Thompson, who loves playing in Florida (she’s a native Floridian), truly enjoys the test that Pelican presents. She marveled at the course conditions considering Thursday had delivered a hurricane with winds to 75 mph in the area and pelting rains overnight. The course drained nicely, though the LPGA rules staff allowed players to lift, clean and replace balls in the fairway. It was about the only evidence that a big storm had blown through.
“I mean, even with five inches of rain it was in beautiful shape for us,” said Thompson, whose round included an eagle-3 at the par-5 seventh and one last birdie on the difficult 18th hole. “Of course, ball in hand, but they (Pelican’s maintenance staff) did everything that they could. You can definitely tell.”
Thompson, 27, won a Ladies European Tour event last month in New York, a 54-hole event that was part of the Aramco Series, but has not won on the LPGA in more than three years, dating to 2019, when she collected her 11th title. She wants to win again, and soon, but has been demonstrating restraint in her chase.
“Just staying patient, that's all golf is, just staying patient, positive,” she said. “I've been close a few times and hasn't worked out in my favor, so to be able to get that win and have the hard work pay off, that means the most to me, because I know how much I put into it.”
In fact, on her unexpected off-day on Thursday, when many of her peers were watching movies or gathering for long lunches, Thompson was in her room, finding it difficult to sit still. With the facility shut down at Pelican, Thompson worked out on her own, twice, doing jumping jacks and jumping squats in her room.
“I was definitely keeping busy,” Thompson said, “but just making sure I'm mentally staying there, and relaxing my body as well.”
The tone for good scoring was set early when Germany’s Gabsa, who went off in the first grouping off the 10th tee, shot 64. Others soon would join her, including Thompson, Carlota Ciganda, Hyo Joo Kim, and Tiffany Chan. There is a lot to play for this week with this being the penultimate week on the schedule – the final event for those outside the top 60. For Gabsa, who is 108th in the Race to CME Globe points table, she needs to sneak inside the top 100 to cement full LPGA playing privileges for next season.
Timely, then, that she and her brother, Pascal, who is also her caddie, spent Thursday afternoon watching the new Star Wars series, “Andor.” As character Cassian Andor contemplates a massive prison break, he decides, even if unsuccessful, he’d prefer to die trying than not to try at all. In a roundabout way, Gabsa is following a similar philosophy as she tries to keep a card. All or nothing, and no holding back.
“We can just play as aggressive as we want to – there is no failing,” said Gabsa, who would head to the second stage of qualifying if she finishes outside the top 100. “Just go for pins, and if it works out, it works out.”

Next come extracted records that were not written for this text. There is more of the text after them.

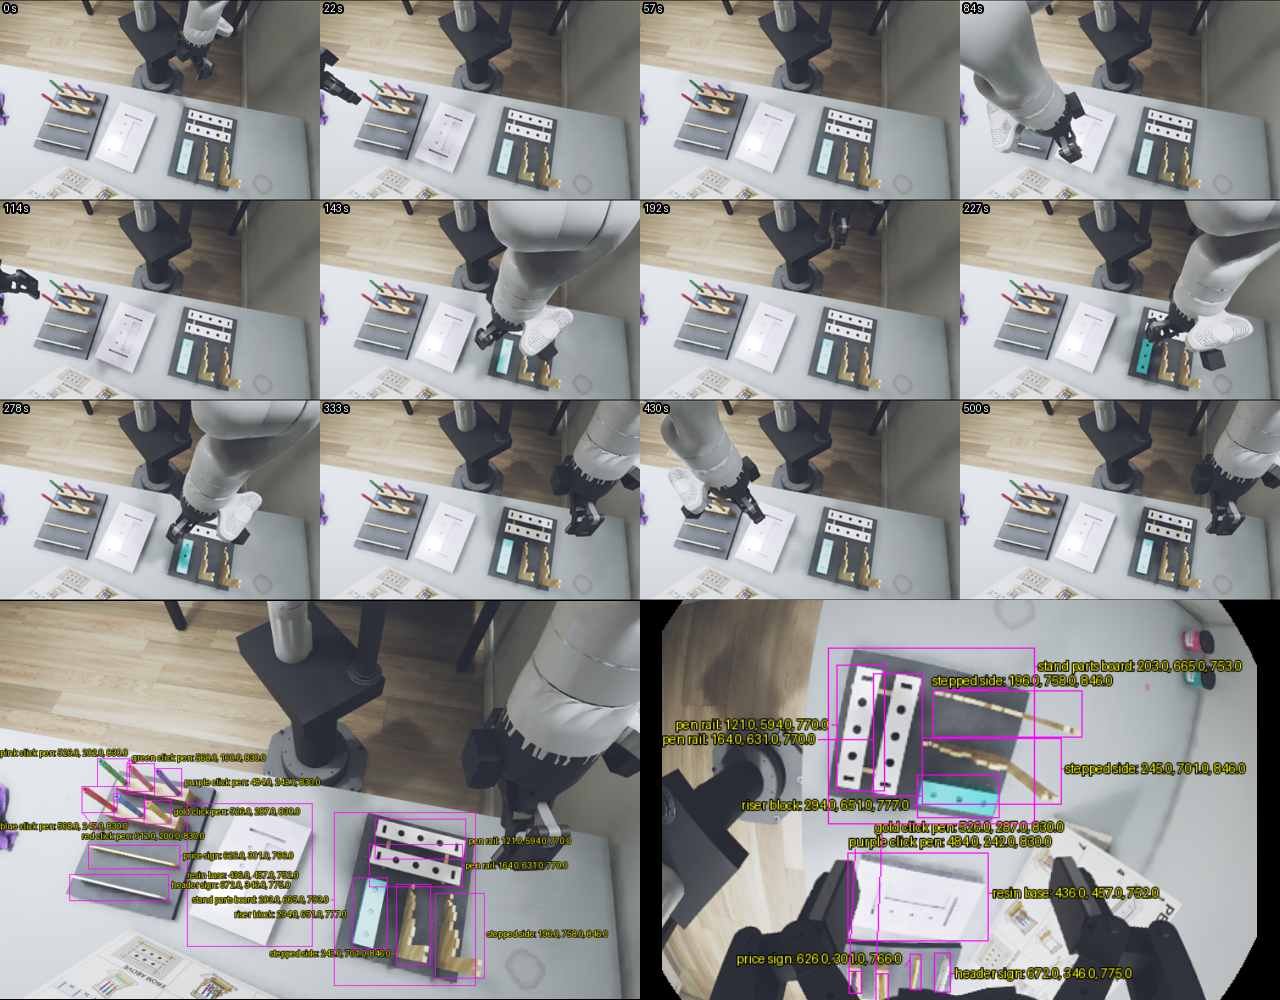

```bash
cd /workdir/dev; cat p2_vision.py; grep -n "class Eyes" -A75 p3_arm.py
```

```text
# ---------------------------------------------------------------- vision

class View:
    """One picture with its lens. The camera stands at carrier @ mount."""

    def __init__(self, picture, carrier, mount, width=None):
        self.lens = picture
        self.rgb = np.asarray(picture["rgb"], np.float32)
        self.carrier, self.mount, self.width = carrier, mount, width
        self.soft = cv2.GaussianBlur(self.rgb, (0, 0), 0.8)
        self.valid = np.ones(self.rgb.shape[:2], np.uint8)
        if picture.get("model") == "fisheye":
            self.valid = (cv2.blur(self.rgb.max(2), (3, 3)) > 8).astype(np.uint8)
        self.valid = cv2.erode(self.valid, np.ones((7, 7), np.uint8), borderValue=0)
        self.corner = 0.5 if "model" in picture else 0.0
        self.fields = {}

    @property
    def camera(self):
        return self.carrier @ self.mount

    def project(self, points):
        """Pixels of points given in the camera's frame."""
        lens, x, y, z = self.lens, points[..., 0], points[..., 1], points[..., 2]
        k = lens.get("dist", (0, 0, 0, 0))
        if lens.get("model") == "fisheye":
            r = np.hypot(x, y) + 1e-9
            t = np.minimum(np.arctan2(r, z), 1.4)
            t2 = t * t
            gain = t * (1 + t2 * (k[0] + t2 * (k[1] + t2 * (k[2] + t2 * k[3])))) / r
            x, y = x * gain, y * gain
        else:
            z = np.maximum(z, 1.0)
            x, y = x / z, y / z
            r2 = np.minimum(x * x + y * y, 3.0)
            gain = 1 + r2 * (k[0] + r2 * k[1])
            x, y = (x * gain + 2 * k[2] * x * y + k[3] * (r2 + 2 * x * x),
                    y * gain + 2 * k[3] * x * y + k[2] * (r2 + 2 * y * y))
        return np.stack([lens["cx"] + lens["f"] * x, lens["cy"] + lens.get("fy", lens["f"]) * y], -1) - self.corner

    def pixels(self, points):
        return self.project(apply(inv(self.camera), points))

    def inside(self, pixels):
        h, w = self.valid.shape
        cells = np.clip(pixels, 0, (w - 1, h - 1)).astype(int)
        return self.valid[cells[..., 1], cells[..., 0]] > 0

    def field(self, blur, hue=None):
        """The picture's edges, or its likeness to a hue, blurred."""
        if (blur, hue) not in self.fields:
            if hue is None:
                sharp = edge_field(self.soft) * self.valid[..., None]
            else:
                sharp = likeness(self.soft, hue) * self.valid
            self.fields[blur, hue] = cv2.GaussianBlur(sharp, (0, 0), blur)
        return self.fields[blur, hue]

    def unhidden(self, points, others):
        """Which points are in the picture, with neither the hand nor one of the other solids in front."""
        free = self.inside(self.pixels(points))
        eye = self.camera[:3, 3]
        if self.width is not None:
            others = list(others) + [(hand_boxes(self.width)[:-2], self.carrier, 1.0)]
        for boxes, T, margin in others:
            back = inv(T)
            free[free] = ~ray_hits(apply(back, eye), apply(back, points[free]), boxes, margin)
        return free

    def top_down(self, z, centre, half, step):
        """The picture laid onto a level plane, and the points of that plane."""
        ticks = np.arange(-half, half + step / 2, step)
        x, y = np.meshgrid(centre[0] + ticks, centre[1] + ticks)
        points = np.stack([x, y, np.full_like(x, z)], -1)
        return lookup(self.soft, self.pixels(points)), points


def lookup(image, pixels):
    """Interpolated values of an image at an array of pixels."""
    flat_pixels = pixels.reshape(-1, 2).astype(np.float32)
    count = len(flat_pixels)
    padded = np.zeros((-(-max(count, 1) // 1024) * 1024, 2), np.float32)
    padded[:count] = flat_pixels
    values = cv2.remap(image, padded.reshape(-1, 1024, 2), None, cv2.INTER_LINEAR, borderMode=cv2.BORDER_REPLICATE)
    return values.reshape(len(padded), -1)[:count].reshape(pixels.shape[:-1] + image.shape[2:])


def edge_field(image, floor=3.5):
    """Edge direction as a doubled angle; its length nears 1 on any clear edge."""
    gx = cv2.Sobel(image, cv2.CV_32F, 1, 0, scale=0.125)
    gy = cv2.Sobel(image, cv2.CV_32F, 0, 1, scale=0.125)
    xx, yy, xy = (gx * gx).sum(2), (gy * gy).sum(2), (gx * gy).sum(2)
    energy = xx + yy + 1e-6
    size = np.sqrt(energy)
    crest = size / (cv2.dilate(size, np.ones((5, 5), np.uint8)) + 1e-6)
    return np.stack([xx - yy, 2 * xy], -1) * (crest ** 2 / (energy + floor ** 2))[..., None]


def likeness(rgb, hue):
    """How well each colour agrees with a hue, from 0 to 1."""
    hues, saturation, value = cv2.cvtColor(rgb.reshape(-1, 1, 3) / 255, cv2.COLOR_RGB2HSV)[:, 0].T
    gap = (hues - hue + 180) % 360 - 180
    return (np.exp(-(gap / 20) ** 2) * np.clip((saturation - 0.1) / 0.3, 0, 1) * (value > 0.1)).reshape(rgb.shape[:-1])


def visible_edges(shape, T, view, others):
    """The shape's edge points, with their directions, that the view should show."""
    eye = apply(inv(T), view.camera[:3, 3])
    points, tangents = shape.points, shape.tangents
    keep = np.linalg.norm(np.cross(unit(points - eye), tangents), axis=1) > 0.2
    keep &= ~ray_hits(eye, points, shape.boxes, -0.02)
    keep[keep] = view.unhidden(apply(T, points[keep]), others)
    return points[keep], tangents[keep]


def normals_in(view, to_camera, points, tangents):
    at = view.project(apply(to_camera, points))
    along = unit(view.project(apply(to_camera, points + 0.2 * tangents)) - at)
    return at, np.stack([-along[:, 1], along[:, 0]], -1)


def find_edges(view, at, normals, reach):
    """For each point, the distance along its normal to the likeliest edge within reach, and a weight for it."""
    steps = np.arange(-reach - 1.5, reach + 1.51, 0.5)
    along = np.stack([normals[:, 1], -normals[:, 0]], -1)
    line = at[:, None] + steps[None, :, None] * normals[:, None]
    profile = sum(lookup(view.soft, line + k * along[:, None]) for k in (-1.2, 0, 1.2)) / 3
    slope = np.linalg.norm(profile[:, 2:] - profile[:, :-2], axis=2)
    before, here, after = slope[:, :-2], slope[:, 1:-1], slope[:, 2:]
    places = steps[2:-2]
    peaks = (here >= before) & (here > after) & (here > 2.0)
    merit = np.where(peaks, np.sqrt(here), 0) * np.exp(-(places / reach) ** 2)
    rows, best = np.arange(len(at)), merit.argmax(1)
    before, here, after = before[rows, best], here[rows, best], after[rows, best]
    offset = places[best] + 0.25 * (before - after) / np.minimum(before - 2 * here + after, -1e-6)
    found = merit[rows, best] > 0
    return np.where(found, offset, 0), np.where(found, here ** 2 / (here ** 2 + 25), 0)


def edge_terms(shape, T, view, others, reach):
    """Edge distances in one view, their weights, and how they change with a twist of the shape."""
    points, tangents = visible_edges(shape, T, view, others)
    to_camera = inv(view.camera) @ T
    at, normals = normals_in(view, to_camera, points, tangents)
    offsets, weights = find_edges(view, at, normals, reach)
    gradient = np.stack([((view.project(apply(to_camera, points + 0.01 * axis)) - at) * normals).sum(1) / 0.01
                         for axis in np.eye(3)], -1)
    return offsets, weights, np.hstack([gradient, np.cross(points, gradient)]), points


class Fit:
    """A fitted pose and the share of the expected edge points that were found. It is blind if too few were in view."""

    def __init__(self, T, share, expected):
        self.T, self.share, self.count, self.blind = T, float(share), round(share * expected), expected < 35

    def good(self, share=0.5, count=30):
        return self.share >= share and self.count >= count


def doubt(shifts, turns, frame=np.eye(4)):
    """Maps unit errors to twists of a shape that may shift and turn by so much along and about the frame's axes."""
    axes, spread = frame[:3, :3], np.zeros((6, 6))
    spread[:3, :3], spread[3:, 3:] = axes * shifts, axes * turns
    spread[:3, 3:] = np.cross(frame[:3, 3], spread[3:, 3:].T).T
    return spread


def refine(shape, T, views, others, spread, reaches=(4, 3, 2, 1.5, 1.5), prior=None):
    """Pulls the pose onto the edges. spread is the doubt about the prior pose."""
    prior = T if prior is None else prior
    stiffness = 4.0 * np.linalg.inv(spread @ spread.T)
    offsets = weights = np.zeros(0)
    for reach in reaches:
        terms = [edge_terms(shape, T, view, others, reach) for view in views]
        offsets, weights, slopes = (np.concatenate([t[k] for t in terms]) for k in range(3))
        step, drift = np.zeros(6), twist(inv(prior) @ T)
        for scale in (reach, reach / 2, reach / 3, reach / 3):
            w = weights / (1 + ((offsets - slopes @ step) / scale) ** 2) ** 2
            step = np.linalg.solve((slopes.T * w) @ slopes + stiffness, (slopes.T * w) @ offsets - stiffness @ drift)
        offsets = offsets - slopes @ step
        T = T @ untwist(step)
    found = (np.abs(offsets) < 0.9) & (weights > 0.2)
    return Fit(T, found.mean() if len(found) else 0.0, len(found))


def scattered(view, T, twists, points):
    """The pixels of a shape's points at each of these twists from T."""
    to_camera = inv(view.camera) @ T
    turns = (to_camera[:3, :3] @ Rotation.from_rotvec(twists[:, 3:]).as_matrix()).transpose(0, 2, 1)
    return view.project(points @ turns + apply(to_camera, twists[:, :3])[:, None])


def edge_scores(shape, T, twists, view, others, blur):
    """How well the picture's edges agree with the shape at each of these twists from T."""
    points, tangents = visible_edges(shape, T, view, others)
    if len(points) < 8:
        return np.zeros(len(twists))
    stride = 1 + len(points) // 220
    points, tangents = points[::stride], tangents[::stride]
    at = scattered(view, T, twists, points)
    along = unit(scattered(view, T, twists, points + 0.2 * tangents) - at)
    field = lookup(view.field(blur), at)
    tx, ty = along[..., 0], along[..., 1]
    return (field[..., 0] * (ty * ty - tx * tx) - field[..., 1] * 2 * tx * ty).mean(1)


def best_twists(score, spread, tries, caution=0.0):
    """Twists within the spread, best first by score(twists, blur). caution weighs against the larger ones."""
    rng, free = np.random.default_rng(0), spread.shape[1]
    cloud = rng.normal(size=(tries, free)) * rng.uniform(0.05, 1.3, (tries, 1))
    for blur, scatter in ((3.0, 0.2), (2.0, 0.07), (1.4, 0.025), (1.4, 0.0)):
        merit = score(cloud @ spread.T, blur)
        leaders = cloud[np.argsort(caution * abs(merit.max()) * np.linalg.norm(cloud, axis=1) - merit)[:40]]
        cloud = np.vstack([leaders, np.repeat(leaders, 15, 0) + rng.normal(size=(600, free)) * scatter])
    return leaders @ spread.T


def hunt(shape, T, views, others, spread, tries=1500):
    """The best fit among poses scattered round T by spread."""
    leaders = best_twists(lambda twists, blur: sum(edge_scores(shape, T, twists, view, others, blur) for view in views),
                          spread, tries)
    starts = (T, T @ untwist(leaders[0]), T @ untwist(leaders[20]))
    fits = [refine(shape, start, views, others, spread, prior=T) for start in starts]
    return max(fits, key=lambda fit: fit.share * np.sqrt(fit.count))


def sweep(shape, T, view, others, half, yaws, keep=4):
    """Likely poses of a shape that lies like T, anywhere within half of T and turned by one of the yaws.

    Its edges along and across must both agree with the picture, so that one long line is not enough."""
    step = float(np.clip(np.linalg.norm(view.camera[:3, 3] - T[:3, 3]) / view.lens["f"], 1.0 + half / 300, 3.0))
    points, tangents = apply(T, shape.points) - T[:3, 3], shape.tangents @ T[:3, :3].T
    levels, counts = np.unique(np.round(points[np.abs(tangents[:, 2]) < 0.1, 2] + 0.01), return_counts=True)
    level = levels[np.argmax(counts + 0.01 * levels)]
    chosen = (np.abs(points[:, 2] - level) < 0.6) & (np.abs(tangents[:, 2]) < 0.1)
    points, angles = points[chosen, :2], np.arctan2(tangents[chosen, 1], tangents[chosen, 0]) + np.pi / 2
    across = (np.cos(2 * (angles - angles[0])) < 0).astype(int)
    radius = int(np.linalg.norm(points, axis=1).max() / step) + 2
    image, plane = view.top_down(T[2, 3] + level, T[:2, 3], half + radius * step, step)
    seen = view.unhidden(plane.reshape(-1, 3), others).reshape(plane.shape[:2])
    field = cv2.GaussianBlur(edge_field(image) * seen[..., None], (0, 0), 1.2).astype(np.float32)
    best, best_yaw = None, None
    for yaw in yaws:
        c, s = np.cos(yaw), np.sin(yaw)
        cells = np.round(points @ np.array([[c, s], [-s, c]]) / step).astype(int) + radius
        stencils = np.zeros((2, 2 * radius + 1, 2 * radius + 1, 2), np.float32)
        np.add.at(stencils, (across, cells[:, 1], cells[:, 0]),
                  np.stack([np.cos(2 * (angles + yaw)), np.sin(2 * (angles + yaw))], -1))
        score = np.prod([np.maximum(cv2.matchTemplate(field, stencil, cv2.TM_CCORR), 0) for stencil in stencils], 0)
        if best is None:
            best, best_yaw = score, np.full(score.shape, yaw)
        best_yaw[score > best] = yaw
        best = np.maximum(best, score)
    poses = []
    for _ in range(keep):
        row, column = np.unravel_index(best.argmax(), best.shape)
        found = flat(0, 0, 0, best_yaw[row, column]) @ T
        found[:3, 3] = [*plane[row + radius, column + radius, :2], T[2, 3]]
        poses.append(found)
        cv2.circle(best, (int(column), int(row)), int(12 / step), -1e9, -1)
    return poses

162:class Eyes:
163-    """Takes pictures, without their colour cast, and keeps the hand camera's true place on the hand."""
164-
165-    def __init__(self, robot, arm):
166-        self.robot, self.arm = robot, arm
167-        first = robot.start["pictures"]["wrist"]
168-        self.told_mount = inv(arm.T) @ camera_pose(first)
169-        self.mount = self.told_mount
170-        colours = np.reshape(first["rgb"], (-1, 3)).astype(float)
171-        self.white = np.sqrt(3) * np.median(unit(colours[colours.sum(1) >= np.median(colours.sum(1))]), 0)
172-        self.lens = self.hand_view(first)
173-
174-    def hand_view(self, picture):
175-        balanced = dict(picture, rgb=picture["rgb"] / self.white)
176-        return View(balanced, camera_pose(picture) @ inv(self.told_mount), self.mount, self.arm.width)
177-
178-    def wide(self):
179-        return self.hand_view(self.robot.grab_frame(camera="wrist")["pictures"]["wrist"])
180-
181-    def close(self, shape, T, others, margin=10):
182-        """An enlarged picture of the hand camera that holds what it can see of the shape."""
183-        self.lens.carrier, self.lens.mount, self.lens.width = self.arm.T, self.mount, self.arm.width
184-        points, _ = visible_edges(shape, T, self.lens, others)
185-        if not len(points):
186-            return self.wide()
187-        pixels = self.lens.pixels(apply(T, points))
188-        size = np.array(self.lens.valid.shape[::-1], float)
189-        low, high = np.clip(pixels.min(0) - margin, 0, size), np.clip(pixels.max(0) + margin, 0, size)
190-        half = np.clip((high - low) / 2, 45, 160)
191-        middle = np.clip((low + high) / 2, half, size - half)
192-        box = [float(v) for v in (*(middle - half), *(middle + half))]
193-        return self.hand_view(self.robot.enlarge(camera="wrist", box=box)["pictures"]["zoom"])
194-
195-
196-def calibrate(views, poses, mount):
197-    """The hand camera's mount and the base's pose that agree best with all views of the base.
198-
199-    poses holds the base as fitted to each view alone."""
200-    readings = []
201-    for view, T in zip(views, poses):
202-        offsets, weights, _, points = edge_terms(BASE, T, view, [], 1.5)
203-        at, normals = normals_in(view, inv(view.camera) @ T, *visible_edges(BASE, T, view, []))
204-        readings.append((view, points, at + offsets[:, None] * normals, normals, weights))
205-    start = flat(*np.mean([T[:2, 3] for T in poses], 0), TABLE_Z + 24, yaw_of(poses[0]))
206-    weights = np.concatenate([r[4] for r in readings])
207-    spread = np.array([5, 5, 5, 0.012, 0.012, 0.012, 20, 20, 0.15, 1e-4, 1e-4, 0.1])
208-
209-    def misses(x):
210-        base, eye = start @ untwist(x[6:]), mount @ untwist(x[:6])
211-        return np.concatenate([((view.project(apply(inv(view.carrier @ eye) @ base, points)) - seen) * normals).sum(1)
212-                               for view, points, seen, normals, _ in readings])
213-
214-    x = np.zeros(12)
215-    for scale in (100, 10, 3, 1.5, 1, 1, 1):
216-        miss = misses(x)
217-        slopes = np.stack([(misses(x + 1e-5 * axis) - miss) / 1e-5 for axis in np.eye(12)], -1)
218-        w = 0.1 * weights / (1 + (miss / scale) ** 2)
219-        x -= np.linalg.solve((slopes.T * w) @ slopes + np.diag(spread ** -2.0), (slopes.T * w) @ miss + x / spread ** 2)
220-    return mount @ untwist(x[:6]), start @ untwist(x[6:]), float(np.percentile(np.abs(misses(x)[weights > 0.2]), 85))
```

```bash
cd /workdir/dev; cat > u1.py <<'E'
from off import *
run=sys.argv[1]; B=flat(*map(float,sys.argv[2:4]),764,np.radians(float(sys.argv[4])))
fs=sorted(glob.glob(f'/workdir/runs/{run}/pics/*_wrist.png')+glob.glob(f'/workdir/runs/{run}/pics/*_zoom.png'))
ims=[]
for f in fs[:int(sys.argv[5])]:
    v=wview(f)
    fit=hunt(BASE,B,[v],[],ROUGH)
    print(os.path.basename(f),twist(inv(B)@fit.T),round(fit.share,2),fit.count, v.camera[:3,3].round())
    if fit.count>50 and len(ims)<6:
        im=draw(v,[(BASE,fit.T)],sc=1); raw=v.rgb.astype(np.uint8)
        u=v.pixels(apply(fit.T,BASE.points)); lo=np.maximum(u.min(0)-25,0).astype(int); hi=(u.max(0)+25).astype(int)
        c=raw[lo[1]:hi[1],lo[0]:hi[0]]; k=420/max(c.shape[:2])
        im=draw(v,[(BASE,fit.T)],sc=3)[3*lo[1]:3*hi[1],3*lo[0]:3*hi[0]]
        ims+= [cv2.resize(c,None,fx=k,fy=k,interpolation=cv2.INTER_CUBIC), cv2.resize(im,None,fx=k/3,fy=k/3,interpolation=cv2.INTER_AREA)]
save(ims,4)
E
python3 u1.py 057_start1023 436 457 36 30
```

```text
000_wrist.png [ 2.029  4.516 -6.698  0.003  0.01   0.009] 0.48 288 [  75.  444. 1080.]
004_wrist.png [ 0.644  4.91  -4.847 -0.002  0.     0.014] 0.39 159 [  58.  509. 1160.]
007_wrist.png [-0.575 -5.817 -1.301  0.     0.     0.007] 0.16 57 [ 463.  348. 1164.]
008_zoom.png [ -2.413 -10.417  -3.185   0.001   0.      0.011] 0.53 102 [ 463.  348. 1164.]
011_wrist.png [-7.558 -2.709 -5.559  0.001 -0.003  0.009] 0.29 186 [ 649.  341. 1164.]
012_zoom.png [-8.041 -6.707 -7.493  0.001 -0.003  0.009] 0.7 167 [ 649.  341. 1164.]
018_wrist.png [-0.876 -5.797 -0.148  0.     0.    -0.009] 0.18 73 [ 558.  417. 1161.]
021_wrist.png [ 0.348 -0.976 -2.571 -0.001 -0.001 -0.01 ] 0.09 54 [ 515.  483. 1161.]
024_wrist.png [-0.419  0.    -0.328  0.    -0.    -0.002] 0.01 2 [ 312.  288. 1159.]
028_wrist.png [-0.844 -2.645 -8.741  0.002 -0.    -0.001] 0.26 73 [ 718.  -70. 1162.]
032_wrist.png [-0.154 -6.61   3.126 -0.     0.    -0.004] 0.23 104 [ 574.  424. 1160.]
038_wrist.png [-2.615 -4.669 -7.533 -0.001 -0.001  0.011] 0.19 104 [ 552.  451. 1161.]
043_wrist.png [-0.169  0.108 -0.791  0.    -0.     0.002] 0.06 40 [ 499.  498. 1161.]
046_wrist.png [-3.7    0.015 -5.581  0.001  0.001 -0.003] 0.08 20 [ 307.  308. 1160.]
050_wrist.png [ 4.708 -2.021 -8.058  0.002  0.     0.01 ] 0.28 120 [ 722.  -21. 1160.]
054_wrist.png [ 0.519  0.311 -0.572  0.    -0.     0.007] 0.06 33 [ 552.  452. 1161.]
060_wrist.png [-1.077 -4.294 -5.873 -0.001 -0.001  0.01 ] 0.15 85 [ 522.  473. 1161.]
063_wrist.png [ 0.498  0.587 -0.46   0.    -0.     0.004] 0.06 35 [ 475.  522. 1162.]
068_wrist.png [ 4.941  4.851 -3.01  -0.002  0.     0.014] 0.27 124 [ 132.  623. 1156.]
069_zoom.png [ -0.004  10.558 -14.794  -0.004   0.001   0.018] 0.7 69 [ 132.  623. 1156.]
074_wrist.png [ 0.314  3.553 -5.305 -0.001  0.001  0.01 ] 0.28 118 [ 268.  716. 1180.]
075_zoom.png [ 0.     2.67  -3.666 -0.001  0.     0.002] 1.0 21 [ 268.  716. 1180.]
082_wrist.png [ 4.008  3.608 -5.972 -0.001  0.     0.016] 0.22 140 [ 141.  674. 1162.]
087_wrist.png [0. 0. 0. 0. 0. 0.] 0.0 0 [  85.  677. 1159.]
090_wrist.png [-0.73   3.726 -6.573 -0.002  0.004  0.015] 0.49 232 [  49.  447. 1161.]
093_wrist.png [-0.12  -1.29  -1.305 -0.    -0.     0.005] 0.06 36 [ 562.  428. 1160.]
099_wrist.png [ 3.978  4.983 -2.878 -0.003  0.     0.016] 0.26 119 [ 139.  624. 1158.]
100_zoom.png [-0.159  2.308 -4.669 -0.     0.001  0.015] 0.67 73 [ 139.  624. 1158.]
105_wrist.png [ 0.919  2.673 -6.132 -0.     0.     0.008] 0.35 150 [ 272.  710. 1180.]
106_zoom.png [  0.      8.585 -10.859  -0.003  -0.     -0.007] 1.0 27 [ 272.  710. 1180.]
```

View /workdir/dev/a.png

Nelly Korda, defending champion at the Pelican, played later in the day and opened with 66. Lydia Ko, currently with a one-point lead over Minjee Lee in the Rolex Player of the Year standings, and the LPGA’s leader in scoring average, shot 68. Among those players competing in Friday’s afternoon wave, Gaby Lopez, Allisen Corpuz, Pauline Roussin, Yaeeun Hong and Jasmine Suwannapura shot 65s to match Lizette Salas, who shot 65 earlier in the day.